Hi all,
I know this is a hot topic and I’ve done the research on why you prefer open to closed loop testing, and I agree with you.
However, I feel our use-case justifies the use of a maximum user limit (what you call closed loop) for single machine testing, but not for fleet testing.
Our service can be scaled by throwing more nodes into the network, which sits behind a load balancer. The load balancer has very simple rules:
- prefer sticky sessions
- have no more than X active connections to a node
- if there are no nodes available, default response
So we definitely want open when testing at the load balancer level.
But from the perspective of performance testing a single node (e.g. on a local machine to profile it and gain insight into what is happening), prod-like behaviour is best simulated with a limit on active virtual user connections. This allows us to test extended periods of the maximum limit.
I can’t find any way to impose a maximum number of active virtual user connections. Is there no way to even do this at the http client level? e.g. asyncclient has a config option to set the maximum, and I could share connections between users in order to get the limits.
Best regards,
Sam
I see in https://github.com/gatling/gatling/blob/master/gatling-http/src/main/scala/io/gatling/http/ahc/AhcFactory.scala#L83 that you do not support changing the
int maxConnections,
int maxConnectionsPerHost,
so I will have to monkey patch gatling to do this.
There is a very simple solution, I create ahc.properties containing
org.asynchttpclient.maxConnections=20000
and that means if I go over the limit I get red responses, but I don’t take the computer down with me.
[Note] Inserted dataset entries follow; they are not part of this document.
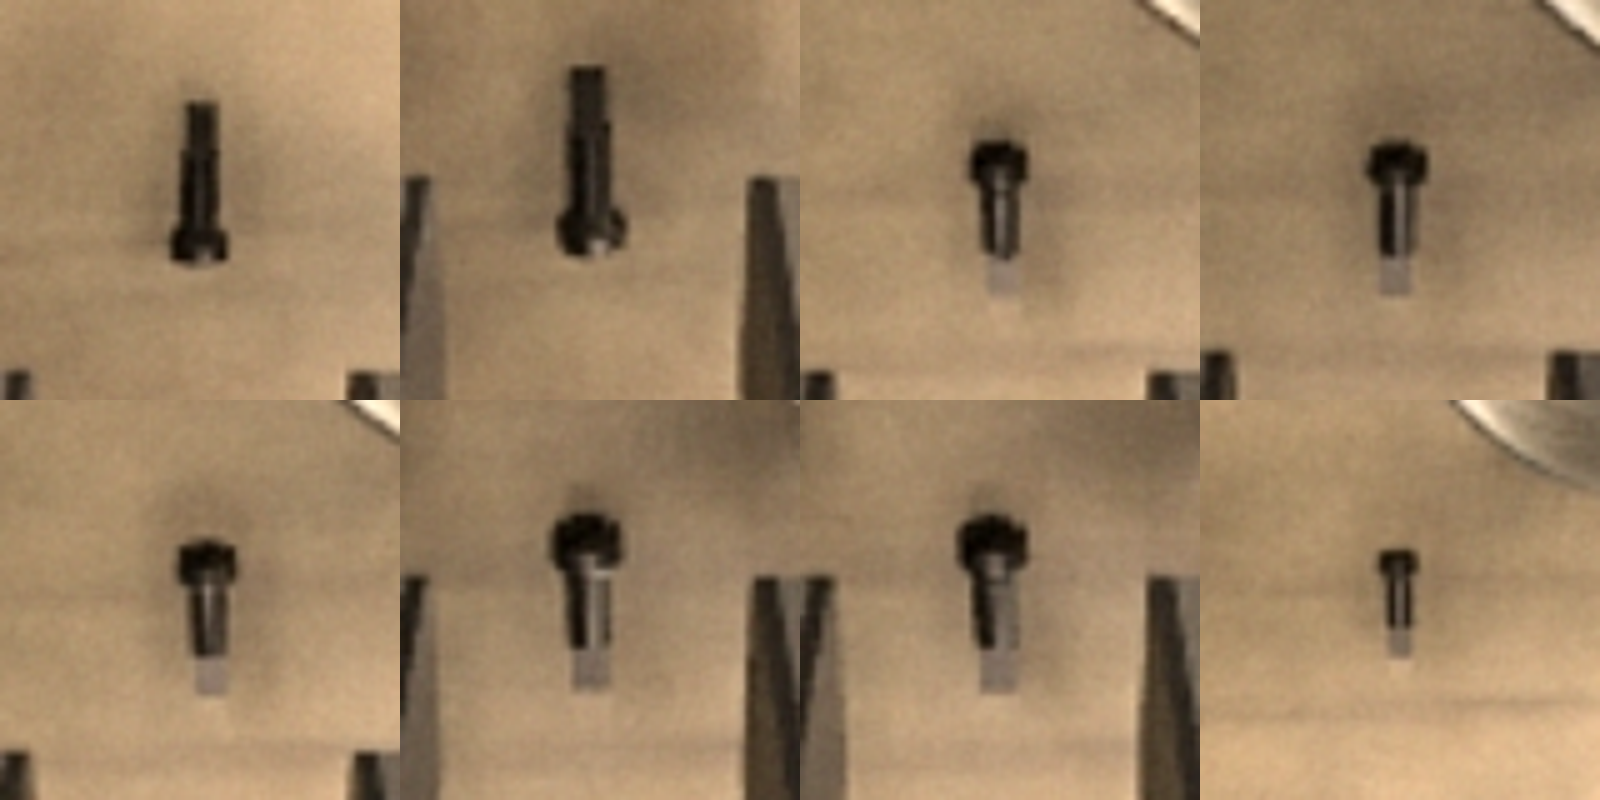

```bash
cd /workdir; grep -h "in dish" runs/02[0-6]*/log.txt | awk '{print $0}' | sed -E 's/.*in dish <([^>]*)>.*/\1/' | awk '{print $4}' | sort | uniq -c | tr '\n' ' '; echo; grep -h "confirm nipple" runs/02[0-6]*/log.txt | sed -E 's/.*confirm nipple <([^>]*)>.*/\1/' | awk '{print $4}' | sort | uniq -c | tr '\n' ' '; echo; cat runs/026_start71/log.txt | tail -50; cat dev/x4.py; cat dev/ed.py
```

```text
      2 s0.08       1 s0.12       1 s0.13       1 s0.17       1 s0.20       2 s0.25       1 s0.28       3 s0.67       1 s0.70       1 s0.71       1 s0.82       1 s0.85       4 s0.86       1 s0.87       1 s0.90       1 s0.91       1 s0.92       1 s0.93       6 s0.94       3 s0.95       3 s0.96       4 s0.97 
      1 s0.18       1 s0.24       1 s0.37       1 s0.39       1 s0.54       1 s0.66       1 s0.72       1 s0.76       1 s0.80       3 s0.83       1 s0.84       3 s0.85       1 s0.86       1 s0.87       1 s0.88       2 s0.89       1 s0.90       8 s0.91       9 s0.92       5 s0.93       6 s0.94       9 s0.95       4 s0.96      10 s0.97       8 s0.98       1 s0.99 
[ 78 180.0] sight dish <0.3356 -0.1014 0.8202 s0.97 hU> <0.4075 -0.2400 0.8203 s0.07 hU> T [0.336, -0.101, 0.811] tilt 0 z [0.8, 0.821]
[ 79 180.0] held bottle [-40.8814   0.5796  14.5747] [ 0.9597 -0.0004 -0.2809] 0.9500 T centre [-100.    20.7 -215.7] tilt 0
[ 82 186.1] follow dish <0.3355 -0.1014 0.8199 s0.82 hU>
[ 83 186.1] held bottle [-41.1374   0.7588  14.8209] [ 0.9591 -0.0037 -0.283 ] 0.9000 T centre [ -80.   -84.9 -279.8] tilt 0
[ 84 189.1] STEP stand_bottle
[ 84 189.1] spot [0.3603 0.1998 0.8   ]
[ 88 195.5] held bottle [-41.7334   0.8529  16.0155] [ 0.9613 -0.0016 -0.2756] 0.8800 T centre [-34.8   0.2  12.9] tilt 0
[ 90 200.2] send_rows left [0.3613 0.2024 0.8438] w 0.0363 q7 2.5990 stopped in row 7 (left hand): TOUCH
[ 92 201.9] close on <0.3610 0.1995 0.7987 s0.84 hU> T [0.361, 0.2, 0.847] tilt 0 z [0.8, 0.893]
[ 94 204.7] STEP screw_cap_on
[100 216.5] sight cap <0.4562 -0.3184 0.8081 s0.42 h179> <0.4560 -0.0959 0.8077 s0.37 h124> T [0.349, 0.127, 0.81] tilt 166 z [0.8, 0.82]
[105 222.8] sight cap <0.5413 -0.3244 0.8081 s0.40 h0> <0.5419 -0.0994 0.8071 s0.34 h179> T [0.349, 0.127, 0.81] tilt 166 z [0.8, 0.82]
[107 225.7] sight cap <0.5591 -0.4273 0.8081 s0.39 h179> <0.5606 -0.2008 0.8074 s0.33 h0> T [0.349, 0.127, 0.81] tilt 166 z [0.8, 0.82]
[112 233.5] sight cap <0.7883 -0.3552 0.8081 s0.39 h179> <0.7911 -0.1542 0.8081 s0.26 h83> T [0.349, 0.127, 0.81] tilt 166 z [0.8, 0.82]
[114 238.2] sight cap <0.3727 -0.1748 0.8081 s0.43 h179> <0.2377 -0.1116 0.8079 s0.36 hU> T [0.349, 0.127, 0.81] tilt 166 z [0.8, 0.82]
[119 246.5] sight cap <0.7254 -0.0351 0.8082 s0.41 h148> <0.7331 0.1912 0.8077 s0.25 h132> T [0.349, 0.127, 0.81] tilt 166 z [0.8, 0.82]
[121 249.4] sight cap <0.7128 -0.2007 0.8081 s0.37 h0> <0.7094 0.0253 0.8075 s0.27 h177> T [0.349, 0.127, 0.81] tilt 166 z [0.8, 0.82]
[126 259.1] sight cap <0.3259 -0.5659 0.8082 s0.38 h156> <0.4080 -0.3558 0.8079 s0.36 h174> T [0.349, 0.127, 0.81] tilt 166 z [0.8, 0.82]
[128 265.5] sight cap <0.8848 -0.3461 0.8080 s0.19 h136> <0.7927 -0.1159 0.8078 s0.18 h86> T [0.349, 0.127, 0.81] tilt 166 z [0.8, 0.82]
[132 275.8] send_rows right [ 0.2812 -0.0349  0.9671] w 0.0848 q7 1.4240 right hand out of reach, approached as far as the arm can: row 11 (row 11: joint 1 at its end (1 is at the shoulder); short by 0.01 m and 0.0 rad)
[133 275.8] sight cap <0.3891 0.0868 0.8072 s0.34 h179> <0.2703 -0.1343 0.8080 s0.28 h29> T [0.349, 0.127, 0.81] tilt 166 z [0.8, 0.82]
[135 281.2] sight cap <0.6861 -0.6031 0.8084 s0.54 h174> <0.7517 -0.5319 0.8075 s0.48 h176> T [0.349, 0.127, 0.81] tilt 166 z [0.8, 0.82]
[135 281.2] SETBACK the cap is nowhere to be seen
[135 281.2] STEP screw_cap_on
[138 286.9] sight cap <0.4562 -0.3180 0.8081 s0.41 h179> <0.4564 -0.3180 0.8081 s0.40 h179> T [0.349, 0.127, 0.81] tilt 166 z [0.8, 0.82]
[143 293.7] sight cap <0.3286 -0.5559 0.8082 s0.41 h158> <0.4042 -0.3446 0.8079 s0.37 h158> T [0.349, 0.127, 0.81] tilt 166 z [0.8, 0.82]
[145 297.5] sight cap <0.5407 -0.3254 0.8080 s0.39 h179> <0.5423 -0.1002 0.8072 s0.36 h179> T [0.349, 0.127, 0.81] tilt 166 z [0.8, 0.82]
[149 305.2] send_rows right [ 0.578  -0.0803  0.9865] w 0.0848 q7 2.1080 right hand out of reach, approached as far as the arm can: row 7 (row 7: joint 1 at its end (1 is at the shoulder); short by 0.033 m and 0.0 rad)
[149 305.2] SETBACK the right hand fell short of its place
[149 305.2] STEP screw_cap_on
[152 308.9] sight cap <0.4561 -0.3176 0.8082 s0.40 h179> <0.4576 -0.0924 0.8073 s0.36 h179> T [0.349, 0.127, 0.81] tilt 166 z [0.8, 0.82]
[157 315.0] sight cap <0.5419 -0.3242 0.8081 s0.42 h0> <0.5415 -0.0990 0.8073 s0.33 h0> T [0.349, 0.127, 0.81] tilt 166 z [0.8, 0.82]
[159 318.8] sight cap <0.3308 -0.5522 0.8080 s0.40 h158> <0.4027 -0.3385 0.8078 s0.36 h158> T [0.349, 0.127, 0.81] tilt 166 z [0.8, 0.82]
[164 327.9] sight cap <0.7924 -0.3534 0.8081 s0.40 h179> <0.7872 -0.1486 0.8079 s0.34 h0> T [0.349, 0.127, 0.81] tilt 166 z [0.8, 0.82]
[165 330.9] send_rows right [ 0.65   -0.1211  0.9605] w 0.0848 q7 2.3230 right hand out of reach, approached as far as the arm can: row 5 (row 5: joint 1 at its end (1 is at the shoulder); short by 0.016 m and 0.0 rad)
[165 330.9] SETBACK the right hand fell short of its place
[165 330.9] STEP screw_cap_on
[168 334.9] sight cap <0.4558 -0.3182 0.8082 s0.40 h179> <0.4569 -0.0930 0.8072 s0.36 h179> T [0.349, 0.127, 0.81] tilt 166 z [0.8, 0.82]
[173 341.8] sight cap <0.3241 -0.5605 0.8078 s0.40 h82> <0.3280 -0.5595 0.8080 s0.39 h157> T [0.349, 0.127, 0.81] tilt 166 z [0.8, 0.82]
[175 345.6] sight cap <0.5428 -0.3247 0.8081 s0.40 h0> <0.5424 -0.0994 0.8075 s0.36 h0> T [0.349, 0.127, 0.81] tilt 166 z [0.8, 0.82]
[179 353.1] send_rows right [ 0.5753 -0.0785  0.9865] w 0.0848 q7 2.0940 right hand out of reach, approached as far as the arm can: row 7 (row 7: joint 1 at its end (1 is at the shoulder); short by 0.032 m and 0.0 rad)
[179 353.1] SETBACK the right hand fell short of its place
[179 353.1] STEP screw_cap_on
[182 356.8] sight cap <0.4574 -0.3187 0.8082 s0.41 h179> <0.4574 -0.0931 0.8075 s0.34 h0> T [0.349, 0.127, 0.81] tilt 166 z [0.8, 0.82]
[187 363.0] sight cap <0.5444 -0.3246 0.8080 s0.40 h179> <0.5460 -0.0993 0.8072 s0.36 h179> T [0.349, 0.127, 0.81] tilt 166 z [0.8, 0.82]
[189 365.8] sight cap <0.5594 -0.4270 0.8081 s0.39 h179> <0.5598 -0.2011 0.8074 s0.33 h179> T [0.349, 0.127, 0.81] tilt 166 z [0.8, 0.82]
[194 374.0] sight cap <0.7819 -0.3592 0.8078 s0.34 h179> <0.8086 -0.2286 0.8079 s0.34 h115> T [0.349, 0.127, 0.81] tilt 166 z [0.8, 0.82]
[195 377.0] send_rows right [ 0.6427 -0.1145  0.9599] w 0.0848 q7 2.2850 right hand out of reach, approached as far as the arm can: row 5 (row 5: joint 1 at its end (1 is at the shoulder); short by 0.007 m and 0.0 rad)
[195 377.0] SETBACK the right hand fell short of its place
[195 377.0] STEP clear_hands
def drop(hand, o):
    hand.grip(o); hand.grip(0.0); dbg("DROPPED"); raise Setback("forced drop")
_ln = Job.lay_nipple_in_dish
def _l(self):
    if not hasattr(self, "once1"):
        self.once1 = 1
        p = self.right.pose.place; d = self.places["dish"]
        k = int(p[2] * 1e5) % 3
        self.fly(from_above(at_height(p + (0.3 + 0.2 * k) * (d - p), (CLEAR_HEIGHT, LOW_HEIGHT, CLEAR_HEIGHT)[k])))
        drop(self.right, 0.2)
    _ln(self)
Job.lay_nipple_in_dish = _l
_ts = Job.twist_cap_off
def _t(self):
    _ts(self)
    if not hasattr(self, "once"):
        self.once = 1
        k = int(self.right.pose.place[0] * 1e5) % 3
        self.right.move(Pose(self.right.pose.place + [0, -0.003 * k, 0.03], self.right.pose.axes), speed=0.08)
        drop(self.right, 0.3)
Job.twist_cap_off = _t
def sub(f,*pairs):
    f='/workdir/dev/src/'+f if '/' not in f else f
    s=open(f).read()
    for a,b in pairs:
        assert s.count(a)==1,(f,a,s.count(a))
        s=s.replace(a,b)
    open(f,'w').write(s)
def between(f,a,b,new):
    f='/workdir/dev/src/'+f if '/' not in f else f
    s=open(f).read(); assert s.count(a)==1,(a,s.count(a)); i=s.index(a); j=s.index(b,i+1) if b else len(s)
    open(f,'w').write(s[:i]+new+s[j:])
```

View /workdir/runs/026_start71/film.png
Nope. maxConnections and maxConnectionsPerHost are only safety limits that throws exceptions when the limit is reached.
Typically thread regarding this feature in AHC:
user: “I would expect AHC to buffer requests when there’s no connection available”
me: “ok, so which kind of queue?”
user: “unbounded”
me: “so OOME when your peer can’t handle your load?”
user: “bounded then?”
me: “so what when queue is full?”
user: “block calling thread?”
me: “no way, what you want is back pressure, so implement backpressure, or use AHC reactive streams”
Yes, safety limits are exactly what I want
I’m wanting to profile the server at its limits without forcing new kinds of failure modes, so this is ideal.
Also, hopefully no more machine freezes and data corruption on startup to deal with.